Round trip in Python

Description

The round trip python directory can be found in src/demonstrators/RoundTrip/Python/. This directory contains the source for the round trip and also the flood implementation.

The DDShub.py needs to be setup with a publishing and subscribing topic, acting as a hub. The RoundTrip.py and Flood.py act as the master and do not have to be setup. Here the publishing and subscribing topic are hard coded. So for one hub the subscribing topic and another hub the publishing topic are also fixed, which ‘connect’ to the master.

To setup a round trip of a master and three hubs the following needs to be configured.

./DDShub.py Master_Out <publish name hub1>
./DDShub.py <publish name hub1> <publish name hub2>
./DDShub.py <publish name hub2> Master_in
./RoundTrip.py

An example of this, for the hubs, is present in bash script run_L3.sh. To setup a flood the RoundTrip.py needs to be replaced with Flood.py.

Execution

Use DDShub.py to setup either a flood or round trip setup (see run_L3.sh for an example). To run the flood example:

./run_L3.sh
./Flood.py <number of messages to send>

for <number of messages to send> a value can be specified. If omitteda, a value of 1000 will be used.

To run the round trip example:

./run_L3.sh
./RoundTrip.py

The above will only do one run. For more accurate measurements multiple runs have to be made. This can be achieved by using a loop (script run_RoundTrip_10times.sh). This script also logs each output of a single run into a separate log file.

#!/bin/bash
i=1
while [ $i -le 10 ]
do
   ./RoundTrip.py > ~/RoundTrip_python_$i.log
   let "i = i + 1"
done

A similar script can also be created for executing flood 10 times, with the number of messages as argument.

#!/bin/bash
i=1
while [ $i -le 10 ]
do
   ./Flood.py $1 > ~/Flood_python_$i.log
   let "i = i + 1"
done

Measurements

For the measurements a setup has been chosen of four hubs of which one is the master doing all the measurements.

The measurements for the inter process communication (IPC) of the roundtrip and flood experiments have been gathered on a hp laptop, issued by Capgemini, and a Raspberry Pi, issued by the product owner. All the hubs run on the same hardware, either the laptop or the Raspberry Pi.

The measurements for the inter system communication (ISC) of the round trip and flood expirements have been gathered on both above mentioned hardware, for the IPC, and additionally an ethernet router. Two hubs run on the laptop, the master and hub 2, and two hubs run on the Raspberry Pi, hub 1 and hub 3. Since the communication will start at the master to hub 1, from hub 1 to hub2, from hub 2 to hub 3 and from hub 3 to the master, there is no inter process communication on either the laptop or the Raspberry Pi. There is only inter system communication.
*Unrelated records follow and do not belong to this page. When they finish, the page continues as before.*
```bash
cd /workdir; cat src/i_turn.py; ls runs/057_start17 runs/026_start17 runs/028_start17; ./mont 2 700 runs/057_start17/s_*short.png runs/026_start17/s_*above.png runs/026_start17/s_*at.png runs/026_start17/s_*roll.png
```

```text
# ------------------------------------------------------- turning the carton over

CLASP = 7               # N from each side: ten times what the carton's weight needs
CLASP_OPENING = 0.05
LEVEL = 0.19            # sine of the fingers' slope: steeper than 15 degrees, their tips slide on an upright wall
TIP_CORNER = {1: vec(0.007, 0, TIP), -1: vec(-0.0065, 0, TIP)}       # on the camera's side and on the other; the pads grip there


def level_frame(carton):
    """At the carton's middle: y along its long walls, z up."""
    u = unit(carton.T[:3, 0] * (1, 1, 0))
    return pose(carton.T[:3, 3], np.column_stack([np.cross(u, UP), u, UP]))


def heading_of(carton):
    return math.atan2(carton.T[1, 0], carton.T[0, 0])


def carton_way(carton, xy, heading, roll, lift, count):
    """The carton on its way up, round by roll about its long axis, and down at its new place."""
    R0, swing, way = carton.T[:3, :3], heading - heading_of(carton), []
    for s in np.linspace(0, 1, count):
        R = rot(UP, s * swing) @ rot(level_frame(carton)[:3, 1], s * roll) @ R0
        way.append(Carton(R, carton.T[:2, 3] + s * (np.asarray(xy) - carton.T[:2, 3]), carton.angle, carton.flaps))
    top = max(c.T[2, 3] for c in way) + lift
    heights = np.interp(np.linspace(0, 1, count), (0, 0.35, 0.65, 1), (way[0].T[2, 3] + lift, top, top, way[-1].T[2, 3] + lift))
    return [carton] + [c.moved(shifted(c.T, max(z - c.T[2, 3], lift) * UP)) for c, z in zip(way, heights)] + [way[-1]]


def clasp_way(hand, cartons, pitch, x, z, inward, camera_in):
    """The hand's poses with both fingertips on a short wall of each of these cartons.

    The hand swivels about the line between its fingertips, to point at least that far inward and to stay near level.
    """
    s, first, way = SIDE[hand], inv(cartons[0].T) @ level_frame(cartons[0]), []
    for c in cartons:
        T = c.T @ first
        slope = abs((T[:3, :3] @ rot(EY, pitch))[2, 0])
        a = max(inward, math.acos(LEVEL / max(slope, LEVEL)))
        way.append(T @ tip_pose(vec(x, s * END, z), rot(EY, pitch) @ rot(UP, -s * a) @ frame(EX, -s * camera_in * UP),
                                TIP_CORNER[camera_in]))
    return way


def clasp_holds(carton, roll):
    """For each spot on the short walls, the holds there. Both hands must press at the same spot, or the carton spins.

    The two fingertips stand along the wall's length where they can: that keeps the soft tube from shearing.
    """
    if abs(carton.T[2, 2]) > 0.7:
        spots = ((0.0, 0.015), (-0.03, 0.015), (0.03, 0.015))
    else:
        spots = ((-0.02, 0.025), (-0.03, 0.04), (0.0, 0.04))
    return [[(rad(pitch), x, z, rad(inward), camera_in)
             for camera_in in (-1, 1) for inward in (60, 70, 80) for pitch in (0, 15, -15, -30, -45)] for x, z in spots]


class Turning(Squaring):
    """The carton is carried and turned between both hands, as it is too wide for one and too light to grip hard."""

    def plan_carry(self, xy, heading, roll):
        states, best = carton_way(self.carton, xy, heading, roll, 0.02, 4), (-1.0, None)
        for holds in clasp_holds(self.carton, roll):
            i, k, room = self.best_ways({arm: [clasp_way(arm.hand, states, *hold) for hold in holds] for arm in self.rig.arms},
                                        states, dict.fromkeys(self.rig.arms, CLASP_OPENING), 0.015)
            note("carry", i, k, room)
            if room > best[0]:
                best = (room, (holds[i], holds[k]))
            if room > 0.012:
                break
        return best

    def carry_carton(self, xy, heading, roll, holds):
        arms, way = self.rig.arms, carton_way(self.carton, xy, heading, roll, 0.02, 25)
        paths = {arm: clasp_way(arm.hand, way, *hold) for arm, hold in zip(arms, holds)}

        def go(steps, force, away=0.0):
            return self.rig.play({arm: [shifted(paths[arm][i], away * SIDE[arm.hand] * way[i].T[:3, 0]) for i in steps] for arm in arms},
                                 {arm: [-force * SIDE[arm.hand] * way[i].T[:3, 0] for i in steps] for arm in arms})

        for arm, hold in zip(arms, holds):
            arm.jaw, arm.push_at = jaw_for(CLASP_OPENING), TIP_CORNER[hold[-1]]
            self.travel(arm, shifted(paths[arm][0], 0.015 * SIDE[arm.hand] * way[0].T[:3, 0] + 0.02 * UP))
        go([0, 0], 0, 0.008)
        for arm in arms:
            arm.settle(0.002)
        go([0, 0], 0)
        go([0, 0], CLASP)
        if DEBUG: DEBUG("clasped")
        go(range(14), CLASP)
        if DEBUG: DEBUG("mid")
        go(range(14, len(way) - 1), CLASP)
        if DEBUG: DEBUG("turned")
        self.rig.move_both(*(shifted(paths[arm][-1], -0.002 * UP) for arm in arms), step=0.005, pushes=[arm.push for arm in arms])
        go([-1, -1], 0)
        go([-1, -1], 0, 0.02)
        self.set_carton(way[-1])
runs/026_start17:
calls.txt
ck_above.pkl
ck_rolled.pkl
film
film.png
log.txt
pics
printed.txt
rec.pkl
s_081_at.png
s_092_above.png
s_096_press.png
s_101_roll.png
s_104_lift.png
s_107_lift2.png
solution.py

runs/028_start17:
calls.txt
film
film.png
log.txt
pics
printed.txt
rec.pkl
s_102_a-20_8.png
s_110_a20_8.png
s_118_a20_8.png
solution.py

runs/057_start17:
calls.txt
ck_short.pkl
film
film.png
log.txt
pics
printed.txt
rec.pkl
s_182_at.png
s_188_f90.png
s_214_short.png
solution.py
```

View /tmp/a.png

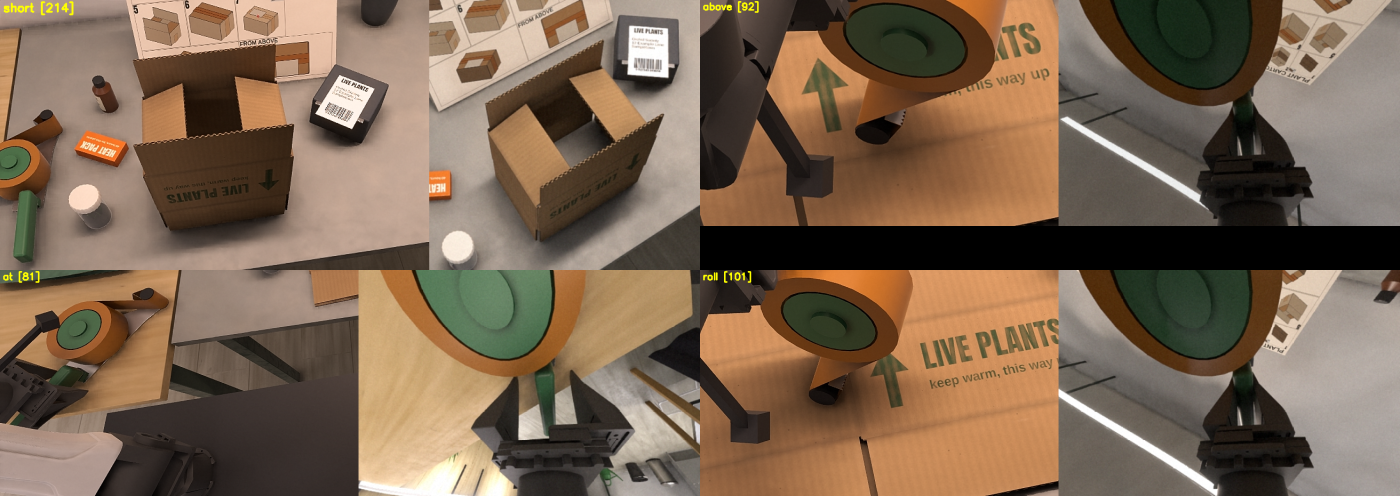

Specifications of the hardware: HP laptop: HP Elitebook 850GS, Intel i7-8650 CPU @ 1,9 GHz 2,11 GHz Raspberry Pi: Raspberry Pi 3 Model B v1.2, Broadcomm BCM2837 CPU @ 1,2 GHz Ethernet router: Netgear WGR614 v7

For the round trip several runs have been performed, with the averages as the following result:

  Round trip (ms)
run 1 run 2 run 3 run 4 run 5
HP laptop (IPC) 1,357 1,549 1,534 1,689 1,484
Raspberry Pi (IPC) 8,623 8,775 8,705 8,718 8,574
laptop & Pi (ISC) 7,691 7,822 7,825 7,599 8,126
Average time in ms for a round trip

For the ISC measurements the expected time for a round trip would be roughly: “(Raspberry Pi(IPC) + HP laptop (IPC))/2”, which is approximately 5 ms. However, based on the figures above there is a difference of around 2,5 to 3,1 ms. This time difference is consumed by the router, since this hardware has been added to the configuration.

For the flood also several runs have been performed, with the averages of all runs per different number of messages as the following result: (The time measured is the time it takes from sending the first message and receiving the last message)

  Flood (s), x 1000 messages
1 10 100 1000
HP laptop (IPC) 0,6 4,6 56,1 578,5
Raspberry Pi (IPC) 3,2 31,6 321,5 3480,1
laptop & Pi (ISC) 2,7 24,7 235,5 2291,7
Average time in s for a # of messages (1000, 10.000, 100.000, 1.000.000)

From the flood measurements a linear pattern can be deducted for both hardware (IPC), although this was not expected for the runs on the Raspberry Pi, which has no active cooling system. The same linear pattern can also be seen for the ISC measurement.